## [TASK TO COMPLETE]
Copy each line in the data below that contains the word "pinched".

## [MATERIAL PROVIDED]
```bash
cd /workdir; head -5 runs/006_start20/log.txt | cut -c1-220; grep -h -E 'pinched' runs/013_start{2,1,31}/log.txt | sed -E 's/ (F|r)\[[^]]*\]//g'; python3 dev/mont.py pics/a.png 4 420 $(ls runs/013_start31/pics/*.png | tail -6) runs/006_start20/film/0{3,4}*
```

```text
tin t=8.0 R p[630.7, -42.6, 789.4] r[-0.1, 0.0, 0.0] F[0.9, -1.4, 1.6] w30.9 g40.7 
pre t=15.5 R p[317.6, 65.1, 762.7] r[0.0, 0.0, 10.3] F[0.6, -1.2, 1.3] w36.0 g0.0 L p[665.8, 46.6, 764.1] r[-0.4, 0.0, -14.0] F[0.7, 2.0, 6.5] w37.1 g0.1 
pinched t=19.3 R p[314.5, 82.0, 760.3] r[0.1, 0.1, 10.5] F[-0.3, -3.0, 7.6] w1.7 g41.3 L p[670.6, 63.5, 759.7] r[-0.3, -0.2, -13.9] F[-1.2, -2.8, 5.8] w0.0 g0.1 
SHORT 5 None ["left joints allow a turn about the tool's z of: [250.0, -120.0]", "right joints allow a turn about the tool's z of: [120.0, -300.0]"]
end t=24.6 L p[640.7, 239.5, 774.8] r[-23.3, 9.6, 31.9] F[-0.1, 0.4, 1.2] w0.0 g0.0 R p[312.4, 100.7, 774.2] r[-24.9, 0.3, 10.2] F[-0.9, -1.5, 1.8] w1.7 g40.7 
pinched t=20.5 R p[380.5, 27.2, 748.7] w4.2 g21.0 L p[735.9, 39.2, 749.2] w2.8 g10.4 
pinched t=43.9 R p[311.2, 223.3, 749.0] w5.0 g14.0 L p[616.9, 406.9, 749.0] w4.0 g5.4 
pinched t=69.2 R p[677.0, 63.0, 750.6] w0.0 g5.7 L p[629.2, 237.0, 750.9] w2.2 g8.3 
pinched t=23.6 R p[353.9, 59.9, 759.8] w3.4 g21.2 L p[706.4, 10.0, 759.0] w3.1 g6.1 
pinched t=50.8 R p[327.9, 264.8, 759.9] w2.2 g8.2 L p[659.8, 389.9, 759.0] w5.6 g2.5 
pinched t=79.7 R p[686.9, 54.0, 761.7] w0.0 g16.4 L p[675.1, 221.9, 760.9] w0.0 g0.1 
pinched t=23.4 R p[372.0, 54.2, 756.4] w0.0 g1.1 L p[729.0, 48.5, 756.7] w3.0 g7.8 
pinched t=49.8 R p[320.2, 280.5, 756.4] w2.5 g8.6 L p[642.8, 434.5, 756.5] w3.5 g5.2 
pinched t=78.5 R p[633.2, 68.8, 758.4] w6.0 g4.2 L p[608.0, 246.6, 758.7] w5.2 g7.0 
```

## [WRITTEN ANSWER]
cd /workdir; head -5 runs/006_start20/log.txt | cut -c1-220; grep -h -E 'pinched' runs/013_start{2,1,31}/log.txt | sed -E 's/ (F|r)\[[^]]*\]//g'; python3 dev/mont.py pics/a.png 4 420 $(ls runs/013_start31/pics/*.png | tail -6) runs/006_start20/film/0{3,4}*
pinched t=19.3 R p[314.5, 82.0, 760.3] r[0.1, 0.1, 10.5] F[-0.3, -3.0, 7.6] w1.7 g41.3 L p[670.6, 63.5, 759.7] r[-0.3, -0.2, -13.9] F[-1.2, -2.8, 5.8] w0.0 g0.1 
pinched t=20.5 R p[380.5, 27.2, 748.7] w4.2 g21.0 L p[735.9, 39.2, 749.2] w2.8 g10.4 
pinched t=43.9 R p[311.2, 223.3, 749.0] w5.0 g14.0 L p[616.9, 406.9, 749.0] w4.0 g5.4 
pinched t=69.2 R p[677.0, 63.0, 750.6] w0.0 g5.7 L p[629.2, 237.0, 750.9] w2.2 g8.3 
pinched t=23.6 R p[353.9, 59.9, 759.8] w3.4 g21.2 L p[706.4, 10.0, 759.0] w3.1 g6.1 
pinched t=50.8 R p[327.9, 264.8, 759.9] w2.2 g8.2 L p[659.8, 389.9, 759.0] w5.6 g2.5 
pinched t=79.7 R p[686.9, 54.0, 761.7] w0.0 g16.4 L p[675.1, 221.9, 760.9] w0.0 g0.1 
pinched t=23.4 R p[372.0, 54.2, 756.4] w0.0 g1.1 L p[729.0, 48.5, 756.7] w3.0 g7.8 
pinched t=49.8 R p[320.2, 280.5, 756.4] w2.5 g8.6 L p[642.8, 434.5, 756.5] w3.5 g5.2 
pinched t=78.5 R p[633.2, 68.8, 758.4] w6.0 g4.2 L p[608.0, 246.6, 758.7] w5.2 g7.0 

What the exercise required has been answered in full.